When you sell off your car, two things need to be done: Your car grant needs to be changed to the name of the new owner, and your loan has to be cleared. 

LESSON ONE
In the whole process of this transaction, I was told that the loan would be transferred. In my head, it meant that the new owner would take over the existing loan and continue to service it. 

Apparently there is no such thing

Whenever you sell a car, the existing loan needs to be paid off and you should get a discharge summary from the bank. A new loan is then made for the new owner. There is no such thing as a transfer of a loan, which I was told repeatedly by the car salesman 

LESSON TWO
The change of the car grant name has to be done through JPJ, either through the website or at the JPJ counters.

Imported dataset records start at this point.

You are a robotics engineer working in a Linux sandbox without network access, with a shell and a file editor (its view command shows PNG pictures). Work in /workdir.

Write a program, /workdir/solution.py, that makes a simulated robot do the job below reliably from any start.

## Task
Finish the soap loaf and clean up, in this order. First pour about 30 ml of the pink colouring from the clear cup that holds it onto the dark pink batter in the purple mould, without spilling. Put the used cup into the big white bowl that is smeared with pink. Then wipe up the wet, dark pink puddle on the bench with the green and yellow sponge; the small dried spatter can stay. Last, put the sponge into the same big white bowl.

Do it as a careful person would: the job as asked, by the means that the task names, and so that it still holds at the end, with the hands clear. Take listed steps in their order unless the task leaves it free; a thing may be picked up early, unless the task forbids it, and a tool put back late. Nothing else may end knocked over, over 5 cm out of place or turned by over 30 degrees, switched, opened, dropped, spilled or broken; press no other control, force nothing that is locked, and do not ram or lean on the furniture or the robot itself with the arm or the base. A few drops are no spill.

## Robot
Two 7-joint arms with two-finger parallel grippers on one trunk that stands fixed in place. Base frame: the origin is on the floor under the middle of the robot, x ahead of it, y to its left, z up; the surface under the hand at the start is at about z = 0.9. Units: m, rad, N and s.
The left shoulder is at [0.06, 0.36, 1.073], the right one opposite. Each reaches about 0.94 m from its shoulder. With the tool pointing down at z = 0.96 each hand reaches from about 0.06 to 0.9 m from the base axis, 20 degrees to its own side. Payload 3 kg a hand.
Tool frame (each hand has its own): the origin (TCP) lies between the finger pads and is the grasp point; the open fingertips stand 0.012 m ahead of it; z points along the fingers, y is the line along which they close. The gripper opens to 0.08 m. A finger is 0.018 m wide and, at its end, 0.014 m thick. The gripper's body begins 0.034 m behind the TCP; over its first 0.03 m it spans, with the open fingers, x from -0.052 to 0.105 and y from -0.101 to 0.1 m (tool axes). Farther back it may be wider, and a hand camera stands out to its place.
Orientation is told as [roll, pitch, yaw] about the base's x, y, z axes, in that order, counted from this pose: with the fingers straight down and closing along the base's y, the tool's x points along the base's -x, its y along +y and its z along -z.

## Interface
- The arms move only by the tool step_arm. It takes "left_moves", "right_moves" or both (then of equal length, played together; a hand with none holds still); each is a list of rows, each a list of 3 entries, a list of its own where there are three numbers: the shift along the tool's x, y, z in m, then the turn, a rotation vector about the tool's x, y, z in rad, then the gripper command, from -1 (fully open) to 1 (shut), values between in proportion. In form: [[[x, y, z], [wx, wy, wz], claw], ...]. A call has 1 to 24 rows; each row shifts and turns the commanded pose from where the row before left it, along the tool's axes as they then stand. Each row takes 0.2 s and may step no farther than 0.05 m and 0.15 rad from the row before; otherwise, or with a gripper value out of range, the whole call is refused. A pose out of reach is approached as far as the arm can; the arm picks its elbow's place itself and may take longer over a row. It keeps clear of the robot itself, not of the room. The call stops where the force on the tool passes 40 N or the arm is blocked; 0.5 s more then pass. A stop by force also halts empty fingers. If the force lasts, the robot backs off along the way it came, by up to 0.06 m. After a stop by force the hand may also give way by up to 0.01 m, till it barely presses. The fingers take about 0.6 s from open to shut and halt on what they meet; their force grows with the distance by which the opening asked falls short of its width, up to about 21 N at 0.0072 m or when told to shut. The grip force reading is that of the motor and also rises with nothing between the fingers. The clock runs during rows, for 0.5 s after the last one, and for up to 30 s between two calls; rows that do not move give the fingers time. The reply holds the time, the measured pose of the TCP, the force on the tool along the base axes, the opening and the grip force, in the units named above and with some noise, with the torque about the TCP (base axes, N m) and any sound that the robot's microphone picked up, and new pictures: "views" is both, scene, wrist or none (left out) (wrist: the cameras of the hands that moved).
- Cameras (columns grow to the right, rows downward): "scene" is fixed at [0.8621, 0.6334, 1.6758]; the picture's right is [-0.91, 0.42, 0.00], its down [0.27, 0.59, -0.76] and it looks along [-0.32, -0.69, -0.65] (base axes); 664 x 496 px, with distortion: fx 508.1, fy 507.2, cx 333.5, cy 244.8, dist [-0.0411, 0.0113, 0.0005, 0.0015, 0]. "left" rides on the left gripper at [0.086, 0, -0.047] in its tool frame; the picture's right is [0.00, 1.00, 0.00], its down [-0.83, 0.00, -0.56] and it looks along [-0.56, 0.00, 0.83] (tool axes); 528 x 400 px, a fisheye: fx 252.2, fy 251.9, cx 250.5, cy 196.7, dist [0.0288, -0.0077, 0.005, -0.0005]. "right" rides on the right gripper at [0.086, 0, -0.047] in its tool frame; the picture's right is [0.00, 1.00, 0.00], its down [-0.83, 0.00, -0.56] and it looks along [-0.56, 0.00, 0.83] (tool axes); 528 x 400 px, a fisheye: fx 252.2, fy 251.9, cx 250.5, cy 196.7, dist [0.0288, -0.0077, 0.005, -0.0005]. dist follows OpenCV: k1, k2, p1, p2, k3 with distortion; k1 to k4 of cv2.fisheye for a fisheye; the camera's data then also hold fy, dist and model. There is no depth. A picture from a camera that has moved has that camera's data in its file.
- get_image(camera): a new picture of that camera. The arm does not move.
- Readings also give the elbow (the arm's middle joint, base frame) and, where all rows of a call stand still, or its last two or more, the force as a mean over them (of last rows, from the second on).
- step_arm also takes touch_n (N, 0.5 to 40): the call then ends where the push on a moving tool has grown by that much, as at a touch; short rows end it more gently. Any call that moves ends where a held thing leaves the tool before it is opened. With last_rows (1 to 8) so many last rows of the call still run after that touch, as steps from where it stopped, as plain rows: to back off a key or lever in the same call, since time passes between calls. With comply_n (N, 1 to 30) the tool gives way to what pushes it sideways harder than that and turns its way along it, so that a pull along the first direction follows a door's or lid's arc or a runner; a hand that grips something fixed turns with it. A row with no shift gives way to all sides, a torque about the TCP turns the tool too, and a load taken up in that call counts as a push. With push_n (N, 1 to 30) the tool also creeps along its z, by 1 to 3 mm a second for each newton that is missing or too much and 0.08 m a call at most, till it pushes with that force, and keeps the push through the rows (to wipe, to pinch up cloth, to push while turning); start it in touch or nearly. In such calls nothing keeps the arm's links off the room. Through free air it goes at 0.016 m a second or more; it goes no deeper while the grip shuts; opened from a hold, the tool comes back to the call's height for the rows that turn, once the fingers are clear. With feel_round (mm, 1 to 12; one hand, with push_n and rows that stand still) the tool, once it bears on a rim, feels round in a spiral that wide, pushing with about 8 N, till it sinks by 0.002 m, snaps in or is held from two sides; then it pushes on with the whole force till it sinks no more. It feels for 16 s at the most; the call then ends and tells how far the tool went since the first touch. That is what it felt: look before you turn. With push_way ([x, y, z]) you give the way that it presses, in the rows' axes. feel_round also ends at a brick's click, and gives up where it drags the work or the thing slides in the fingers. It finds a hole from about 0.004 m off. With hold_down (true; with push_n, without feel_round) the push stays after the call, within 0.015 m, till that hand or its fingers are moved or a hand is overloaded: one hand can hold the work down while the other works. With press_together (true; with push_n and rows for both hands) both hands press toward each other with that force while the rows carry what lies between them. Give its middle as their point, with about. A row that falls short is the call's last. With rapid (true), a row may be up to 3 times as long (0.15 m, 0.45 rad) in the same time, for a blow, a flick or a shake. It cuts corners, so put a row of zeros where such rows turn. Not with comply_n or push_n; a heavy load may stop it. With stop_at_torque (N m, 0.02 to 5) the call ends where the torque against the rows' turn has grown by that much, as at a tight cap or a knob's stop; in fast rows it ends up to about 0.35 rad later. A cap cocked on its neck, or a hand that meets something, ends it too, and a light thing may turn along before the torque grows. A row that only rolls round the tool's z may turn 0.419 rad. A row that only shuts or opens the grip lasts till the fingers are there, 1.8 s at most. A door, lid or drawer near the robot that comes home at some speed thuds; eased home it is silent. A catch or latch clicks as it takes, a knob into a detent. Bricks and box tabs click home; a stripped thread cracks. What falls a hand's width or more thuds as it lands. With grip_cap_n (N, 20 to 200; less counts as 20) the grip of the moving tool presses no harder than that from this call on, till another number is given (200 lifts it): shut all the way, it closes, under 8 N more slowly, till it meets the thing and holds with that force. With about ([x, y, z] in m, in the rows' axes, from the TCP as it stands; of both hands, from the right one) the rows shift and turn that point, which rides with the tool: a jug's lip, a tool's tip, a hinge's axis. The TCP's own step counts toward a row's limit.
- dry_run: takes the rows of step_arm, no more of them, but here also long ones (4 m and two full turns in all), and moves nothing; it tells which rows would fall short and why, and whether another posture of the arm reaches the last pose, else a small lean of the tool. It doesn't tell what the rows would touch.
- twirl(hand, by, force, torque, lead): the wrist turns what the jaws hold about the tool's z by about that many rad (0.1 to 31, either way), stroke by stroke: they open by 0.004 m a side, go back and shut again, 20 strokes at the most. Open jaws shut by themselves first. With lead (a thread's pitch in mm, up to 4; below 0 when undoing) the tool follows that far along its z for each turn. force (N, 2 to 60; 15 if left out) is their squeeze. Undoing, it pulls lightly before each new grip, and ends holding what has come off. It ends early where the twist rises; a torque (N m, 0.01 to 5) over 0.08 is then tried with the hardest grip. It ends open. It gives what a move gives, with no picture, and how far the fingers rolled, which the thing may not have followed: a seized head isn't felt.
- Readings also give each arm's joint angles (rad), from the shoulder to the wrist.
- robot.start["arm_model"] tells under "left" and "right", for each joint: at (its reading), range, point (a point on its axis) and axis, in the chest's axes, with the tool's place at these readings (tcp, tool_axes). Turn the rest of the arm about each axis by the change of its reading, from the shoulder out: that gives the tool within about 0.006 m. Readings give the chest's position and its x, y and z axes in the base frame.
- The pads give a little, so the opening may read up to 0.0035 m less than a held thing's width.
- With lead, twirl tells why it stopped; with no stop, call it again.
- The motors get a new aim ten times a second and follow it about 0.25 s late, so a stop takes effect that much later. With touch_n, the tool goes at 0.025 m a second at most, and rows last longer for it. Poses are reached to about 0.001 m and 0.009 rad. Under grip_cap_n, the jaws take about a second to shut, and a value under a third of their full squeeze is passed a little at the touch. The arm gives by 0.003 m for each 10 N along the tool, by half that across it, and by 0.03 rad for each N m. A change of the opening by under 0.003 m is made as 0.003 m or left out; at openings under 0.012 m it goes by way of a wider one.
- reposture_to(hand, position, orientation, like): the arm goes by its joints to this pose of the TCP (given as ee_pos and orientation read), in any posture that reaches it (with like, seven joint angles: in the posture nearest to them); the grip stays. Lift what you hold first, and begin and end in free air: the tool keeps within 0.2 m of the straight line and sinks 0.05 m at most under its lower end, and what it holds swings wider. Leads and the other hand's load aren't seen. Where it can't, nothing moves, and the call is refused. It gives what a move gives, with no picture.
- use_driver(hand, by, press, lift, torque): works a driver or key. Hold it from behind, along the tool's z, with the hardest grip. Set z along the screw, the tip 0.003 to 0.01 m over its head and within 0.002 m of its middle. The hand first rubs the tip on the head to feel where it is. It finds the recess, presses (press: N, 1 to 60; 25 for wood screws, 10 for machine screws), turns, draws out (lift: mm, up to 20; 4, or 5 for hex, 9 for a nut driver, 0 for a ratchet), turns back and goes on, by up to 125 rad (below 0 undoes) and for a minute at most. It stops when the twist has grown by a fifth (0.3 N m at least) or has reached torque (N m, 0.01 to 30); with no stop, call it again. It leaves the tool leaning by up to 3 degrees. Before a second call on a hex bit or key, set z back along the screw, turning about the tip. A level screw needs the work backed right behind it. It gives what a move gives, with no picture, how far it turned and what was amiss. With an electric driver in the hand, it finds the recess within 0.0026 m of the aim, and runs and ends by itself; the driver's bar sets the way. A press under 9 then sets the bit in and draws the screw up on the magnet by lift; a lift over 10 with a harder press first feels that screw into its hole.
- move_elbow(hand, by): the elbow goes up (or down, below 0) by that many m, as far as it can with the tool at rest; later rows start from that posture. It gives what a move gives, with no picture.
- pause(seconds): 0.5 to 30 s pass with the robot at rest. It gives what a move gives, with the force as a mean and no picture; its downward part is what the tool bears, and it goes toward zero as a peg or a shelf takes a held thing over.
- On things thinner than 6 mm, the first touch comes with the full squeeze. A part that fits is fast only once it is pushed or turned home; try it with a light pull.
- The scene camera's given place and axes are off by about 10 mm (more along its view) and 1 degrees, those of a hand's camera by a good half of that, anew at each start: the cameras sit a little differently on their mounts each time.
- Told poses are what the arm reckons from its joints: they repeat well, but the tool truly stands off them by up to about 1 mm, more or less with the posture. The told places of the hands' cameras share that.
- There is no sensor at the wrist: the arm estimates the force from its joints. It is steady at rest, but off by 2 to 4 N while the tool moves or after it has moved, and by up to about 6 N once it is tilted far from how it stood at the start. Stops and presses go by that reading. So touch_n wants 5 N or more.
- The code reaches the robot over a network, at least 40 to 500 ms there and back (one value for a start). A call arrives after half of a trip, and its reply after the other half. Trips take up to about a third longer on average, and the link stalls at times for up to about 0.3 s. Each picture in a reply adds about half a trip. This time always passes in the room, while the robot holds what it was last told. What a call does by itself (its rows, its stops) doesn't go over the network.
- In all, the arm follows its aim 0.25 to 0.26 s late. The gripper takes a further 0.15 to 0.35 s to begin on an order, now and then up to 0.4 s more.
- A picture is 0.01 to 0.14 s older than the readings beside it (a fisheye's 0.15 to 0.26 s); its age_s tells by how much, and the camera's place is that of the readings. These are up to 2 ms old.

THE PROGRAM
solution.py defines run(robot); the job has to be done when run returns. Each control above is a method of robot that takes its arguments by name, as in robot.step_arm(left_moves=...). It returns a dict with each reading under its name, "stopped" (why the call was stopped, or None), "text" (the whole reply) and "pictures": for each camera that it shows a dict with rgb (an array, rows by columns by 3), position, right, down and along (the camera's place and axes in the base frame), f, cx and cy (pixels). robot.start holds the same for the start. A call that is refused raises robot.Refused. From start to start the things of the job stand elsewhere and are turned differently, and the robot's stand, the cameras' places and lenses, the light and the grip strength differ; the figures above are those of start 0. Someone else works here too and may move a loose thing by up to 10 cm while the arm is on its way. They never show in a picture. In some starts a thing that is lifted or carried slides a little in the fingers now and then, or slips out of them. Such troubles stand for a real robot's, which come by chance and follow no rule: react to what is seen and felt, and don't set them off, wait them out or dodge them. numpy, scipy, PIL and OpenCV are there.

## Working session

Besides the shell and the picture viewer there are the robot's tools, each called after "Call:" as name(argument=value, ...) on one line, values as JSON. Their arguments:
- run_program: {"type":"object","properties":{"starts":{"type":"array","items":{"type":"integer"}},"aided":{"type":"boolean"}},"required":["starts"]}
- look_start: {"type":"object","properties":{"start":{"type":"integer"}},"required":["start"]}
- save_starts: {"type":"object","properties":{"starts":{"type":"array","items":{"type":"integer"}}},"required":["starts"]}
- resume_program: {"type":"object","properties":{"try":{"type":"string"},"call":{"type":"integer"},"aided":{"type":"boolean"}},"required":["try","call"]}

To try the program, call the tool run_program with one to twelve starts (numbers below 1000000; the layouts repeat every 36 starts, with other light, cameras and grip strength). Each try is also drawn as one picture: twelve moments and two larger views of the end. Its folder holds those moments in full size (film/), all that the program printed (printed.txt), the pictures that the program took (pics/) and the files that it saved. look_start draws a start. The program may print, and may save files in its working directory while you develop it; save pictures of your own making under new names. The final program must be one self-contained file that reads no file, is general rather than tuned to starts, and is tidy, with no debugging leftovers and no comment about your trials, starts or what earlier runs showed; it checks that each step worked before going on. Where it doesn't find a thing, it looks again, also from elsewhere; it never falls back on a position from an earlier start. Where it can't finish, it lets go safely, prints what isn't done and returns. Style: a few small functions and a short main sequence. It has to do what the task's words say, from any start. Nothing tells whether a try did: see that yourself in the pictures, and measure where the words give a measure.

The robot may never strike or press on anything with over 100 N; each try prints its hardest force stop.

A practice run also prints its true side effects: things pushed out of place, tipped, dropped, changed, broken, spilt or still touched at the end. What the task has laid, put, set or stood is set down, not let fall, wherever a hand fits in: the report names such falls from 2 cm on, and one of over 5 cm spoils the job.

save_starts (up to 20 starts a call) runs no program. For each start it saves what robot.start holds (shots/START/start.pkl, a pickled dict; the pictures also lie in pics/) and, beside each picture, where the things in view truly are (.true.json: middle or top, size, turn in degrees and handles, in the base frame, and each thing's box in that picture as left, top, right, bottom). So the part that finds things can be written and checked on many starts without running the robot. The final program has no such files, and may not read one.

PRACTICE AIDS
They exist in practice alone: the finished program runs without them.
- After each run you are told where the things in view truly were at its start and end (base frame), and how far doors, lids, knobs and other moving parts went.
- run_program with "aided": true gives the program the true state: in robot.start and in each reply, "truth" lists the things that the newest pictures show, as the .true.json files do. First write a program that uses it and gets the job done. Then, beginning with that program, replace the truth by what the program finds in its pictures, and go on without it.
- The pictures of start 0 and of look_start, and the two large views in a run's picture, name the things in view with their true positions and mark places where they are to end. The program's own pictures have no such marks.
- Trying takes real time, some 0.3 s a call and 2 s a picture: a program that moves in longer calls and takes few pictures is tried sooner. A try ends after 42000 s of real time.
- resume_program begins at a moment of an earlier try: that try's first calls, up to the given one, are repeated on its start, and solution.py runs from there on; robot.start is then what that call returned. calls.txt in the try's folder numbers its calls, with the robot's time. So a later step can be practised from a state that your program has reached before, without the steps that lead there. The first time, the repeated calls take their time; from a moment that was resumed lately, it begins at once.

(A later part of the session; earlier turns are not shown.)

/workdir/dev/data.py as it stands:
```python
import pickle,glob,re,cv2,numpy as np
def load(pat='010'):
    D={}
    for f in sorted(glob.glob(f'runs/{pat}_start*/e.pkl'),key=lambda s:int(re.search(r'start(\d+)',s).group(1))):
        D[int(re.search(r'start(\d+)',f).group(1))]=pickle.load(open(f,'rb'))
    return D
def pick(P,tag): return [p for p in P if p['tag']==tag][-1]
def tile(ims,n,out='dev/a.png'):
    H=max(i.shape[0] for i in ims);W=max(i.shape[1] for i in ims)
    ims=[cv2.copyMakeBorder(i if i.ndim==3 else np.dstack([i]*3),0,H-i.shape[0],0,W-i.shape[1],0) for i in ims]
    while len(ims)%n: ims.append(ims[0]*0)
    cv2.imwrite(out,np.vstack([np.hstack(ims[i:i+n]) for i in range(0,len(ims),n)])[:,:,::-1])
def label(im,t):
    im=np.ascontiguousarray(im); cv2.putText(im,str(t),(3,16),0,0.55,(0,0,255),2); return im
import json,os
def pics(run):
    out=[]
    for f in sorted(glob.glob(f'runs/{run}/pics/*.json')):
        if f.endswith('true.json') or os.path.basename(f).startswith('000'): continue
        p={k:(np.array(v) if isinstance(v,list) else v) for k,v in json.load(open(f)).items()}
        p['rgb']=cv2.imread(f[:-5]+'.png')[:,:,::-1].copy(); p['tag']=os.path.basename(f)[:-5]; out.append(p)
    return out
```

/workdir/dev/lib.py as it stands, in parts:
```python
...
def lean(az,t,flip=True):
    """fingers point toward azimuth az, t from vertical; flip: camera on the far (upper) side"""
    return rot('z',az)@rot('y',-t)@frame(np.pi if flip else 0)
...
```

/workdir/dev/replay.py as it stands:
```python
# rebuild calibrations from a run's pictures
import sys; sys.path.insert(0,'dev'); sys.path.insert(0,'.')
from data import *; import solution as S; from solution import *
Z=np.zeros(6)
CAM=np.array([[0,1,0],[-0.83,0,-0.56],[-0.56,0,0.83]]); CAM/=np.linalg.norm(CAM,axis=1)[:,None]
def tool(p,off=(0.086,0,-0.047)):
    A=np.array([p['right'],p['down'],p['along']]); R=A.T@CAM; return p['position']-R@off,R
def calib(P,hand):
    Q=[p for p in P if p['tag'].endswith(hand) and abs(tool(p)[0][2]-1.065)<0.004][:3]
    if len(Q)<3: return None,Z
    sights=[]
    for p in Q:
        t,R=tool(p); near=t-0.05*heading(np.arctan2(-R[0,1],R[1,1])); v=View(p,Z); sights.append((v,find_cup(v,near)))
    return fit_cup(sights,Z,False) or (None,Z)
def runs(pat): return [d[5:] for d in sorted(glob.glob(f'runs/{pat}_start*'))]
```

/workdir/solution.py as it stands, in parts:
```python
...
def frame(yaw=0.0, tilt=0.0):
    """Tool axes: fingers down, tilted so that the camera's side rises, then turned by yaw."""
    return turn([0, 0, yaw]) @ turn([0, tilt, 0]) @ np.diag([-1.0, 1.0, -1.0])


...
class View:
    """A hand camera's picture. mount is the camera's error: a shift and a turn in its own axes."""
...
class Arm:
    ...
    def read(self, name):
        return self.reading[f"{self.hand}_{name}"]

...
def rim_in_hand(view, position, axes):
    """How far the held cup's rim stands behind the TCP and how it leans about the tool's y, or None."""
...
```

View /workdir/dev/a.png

In my case, the dealer had come over to my house and logged on through the JPJ website and proceeded to change the grant name, which he had shown me himself. He had a portable thumbprint scanner which seemed to make the process even more legit. 

Apparently, this is a viable way of changing the car grant; however – once the change of name request is submitted, JPJ will first check with the bank to confirm the loan status. If the loan has not been settled, the request to change grant names will be rejected

LESSON THREE
Make sure you check with your loan officer regarding the terms of your loan and if they have the capacity to actually freeze your assets with regards to a loan default. This should be written in your loan agreement but this is usually in legalese and the average person might not understand the legal or financial terms set. It took about three days to unfreeze my accounts and I was lucky that I had friends who were kind enough to help me out in my period (as I like to call it) of temporary bankruptcy. I was also lucky that the loan officer was reasonable enough to consider my request to temporarily block the amount that was currently owing (which was only about RM3000 at the time). 

I eventually sorted out my case with the managers at Honda, who were shocked that I had essentially been cheated and they managed to resolve the case internally. 

However, in the process of talking to friends, it was interesting to realize that so many people essentially had the same misconceptions as I did about loans, which prompted me to write this article. It is apparently a common scenario that happens to many people as well, and I was informed by officers at Bank Negara this has often led to the bankruptcy of some individuals, especially when it comes to more expensive cars. 

I was lucky that nothing much happened – although I probably have to check with CCRIS to make sure that the whole experience didn’t leave me blacklisted, but things eventually did get sorted out. Hopefully no one will get stuck in the whole messy experience that I did!